Dalam kehidupan sosial, kita sering menilai kesombongan hanya pada mereka yang merasa tinggi, yang memandang rendah orang lain. Padahal, kesombongan tidak selalu muncul dari atas. Ia juga bisa tumbuh dari bawah — dari hati orang yang merasa rendah, tetapi tidak siap direndahkan. Inilah wajah lain dari takabbur yang jarang disadari: kesombongan dalam bentuk luka yang terselubung.
“Menganggap orang lain rendahan itu takabbur, tetapi yang lebih takabbur dari itu adalah orang rendah yang tidak siap direndahkan.” Kalimat ini menyentuh sisi paling halus dari ego manusia. Sebab pada dasarnya, kesombongan bukan hanya soal posisi, tetapi soal hati yang menolak kenyataan bahwa di dunia ini, tidak ada yang benar-benar lebih tinggi atau lebih rendah selain takwa di sisi Tuhan.
Manusia yang merasa tinggi akan menindas dengan kehormatan palsunya. Ia berbangga dengan jabatan, kekayaan, atau kepintaran. Ia lupa bahwa semua itu hanyalah titipan. Tapi manusia yang merasa rendah, lalu marah karena direndahkan, juga bisa terjebak dalam kesombongan yang lebih halus: merasa paling tersakiti, paling hina, dan tidak bisa menerima bahwa kehidupan memang penuh ujian harga diri.
Kedua-duanya terjebak dalam ego yang sama, hanya berbeda arah. Yang pertama sombong karena merasa lebih. Yang kedua sombong karena menolak dianggap kurang. Padahal, kerendahan hati sejati bukan berarti pasrah pada penghinaan, tetapi menerima bahwa kehormatan manusia tidak ditentukan oleh lidah orang lain. Ia tumbuh dari keyakinan bahwa harga diri bukan untuk dipamerkan, melainkan dijaga dengan diam yang bermartabat.
Banyak orang hari ini merasa tersinggung dengan mudah. Sedikit kritik dianggap penghinaan. Sedikit nasihat dianggap serangan. Semua ingin dihargai, tetapi sedikit yang benar-benar berusaha layak dihormati. Ini tanda bahwa kesombongan telah berganti wajah — dari congkak yang menindas, menjadi rapuh yang tidak siap disentuh.
Ketika hati penuh gengsi, bahkan kesederhanaan akan terasa seperti kehinaan. Padahal Rasulullah ﷺ mengajarkan bahwa kemuliaan sejati justru ada pada kerendahan hati. Beliau duduk bersama orang miskin, makan dengan tangan sendiri, dan tak pernah merasa lebih tinggi dari siapa pun. Itulah teladan yang hilang di zaman di mana setiap orang ingin terlihat “berharga”, meski dengan cara merendahkan atau menolak direndahkan.

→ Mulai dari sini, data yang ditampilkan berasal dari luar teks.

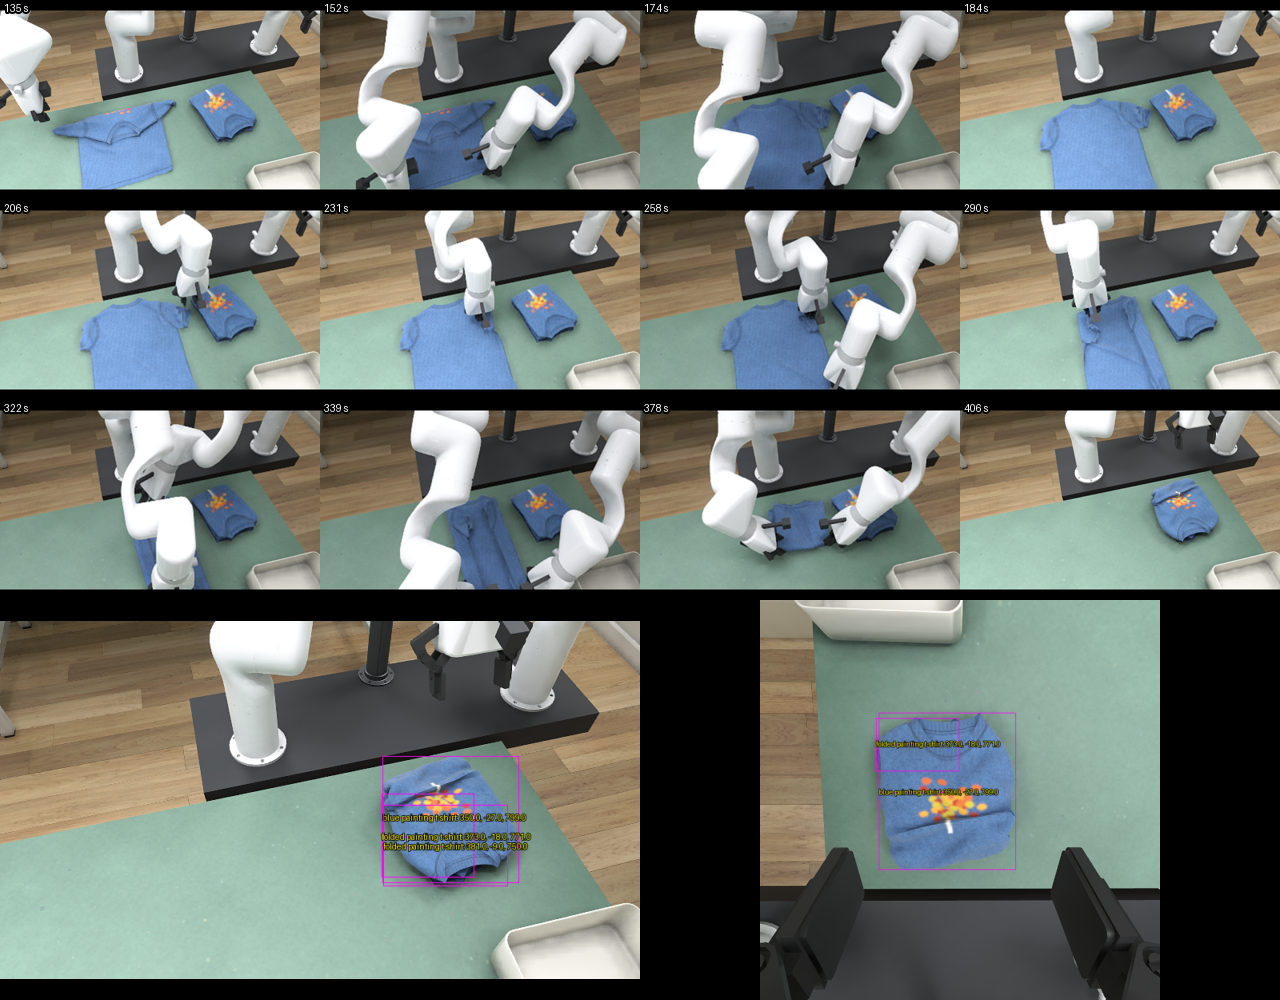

Kesombongan dari orang berkuasa bisa menghancurkan bangsa. Tapi kesombongan dari orang yang tertindas bisa menghancurkan dirinya sendiri. Karena ketika seseorang tidak siap menerima hinaan, ia akan hidup untuk membuktikan diri kepada dunia — bukan kepada Tuhan. Ia sibuk mencari pengakuan, padahal harga dirinya justru terletak pada keikhlasan untuk tidak selalu diakui.
Kerendahan hati sejati lahir ketika seseorang tahu posisinya di hadapan Allah, bukan di hadapan manusia. Ia tidak merasa lebih mulia meski diberi kelebihan, dan tidak merasa hina meski dalam kekurangan. Ia tahu bahwa semua yang tinggi bisa jatuh, dan semua yang rendah bisa diangkat. Karena hidup bukan tentang siapa yang di atas atau di bawah, tetapi siapa yang tetap tawadhu ketika diuji dengan keduanya.
Maka, berhati-hatilah. Jangan terlalu cepat menilai orang sombong hanya karena ucapannya tinggi. Kadang, yang tampak rendah pun bisa menyimpan kesombongan yang lebih dalam — kesombongan yang tidak ingin dikoreksi, tidak mau dinasihati, dan tidak siap direndahkan. Padahal, dalam setiap hinaan yang diterima dengan sabar, ada kemuliaan yang sedang Allah siapkan.
Kesombongan tidak selalu berteriak. Kadang ia berbisik pelan di hati orang yang merasa rendah. Dan di sanalah ujian terbesar manusia: bukan sekadar untuk tidak merendahkan orang lain, tetapi juga untuk tidak marah ketika direndahkan.